Mario Bienvenu : Maire MMSD de Curepipe
Quand un ancien boxeur lance une opération coup-de-poing, ça déménage. Les vendeurs de rue de la ville-lumière viennent de tester. Derrière ce coup de force, un maire tout à la fois «zen et ferme». Interview mi-bouddhiste, mi-bodybuildée.
●C’était malvenu d’écrire «Bienvenu» sur la porte de ce bureau ?

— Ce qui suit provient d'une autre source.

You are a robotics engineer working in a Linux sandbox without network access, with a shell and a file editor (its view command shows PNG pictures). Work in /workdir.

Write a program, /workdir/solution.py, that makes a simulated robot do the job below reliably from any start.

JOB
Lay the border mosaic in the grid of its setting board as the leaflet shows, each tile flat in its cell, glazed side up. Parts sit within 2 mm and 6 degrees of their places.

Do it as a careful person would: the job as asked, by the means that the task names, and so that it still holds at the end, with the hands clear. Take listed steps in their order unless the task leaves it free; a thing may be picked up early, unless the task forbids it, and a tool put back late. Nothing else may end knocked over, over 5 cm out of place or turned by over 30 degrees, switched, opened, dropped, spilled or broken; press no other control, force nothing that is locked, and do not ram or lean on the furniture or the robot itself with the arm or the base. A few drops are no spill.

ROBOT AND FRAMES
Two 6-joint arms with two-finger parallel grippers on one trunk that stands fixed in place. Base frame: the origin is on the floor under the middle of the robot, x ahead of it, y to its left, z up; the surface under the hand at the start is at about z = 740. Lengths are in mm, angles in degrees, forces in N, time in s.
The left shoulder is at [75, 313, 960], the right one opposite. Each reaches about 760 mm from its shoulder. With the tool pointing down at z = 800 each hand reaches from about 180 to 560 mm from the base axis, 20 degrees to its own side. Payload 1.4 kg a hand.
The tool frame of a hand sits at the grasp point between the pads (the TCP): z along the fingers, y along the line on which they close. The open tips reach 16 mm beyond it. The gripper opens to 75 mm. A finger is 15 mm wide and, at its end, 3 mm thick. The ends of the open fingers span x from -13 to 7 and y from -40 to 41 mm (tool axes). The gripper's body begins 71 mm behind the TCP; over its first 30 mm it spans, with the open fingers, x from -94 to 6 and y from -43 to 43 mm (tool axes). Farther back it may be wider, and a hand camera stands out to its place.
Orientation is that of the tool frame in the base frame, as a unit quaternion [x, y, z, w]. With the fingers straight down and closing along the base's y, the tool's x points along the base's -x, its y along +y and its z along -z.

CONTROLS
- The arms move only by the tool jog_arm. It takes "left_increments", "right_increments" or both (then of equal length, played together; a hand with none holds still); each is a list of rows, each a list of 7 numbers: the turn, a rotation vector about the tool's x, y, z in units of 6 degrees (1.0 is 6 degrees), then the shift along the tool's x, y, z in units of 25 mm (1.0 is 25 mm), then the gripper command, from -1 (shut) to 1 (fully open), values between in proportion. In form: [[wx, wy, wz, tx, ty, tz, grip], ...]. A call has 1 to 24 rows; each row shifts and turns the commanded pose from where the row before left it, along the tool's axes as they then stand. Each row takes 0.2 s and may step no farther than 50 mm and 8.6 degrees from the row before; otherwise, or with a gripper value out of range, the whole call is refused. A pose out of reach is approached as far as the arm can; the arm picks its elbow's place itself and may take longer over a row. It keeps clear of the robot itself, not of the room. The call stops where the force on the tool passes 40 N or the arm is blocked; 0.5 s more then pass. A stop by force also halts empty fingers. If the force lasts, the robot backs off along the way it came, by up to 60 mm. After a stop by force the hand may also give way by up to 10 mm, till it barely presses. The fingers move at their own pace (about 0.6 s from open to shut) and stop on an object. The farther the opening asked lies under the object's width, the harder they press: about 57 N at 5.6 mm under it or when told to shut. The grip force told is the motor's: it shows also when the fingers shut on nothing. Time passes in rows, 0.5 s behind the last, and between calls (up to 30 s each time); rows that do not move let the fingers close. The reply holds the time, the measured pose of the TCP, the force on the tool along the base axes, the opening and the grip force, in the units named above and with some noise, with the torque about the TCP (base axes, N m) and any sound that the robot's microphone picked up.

(Rire) Je n’y ai pas pensé, tiens. Tout le monde est bienvenu ici, en particulier les journalistes… quand j’ai le temps.
●L’avez-vous souvent ?
Ces jours-ci, pas vraiment, ça n’arrête pas. (Il entrouvre discrètement la porte pour constater que la file d’attente devant son bureau ne cesse de grandir.)
● Vous étiez préparé à tout ça ?
Pas du tout. J’ai été propulsé maire du jour au lendemain. Je n’imaginais pas avoir tant de boulot, je dois répondre de tout. Le moindre pépin, c’est pour ma pomme. J’ai vite compris qu’il fallait être zen pour faire ce job, sinon vous devenez fou.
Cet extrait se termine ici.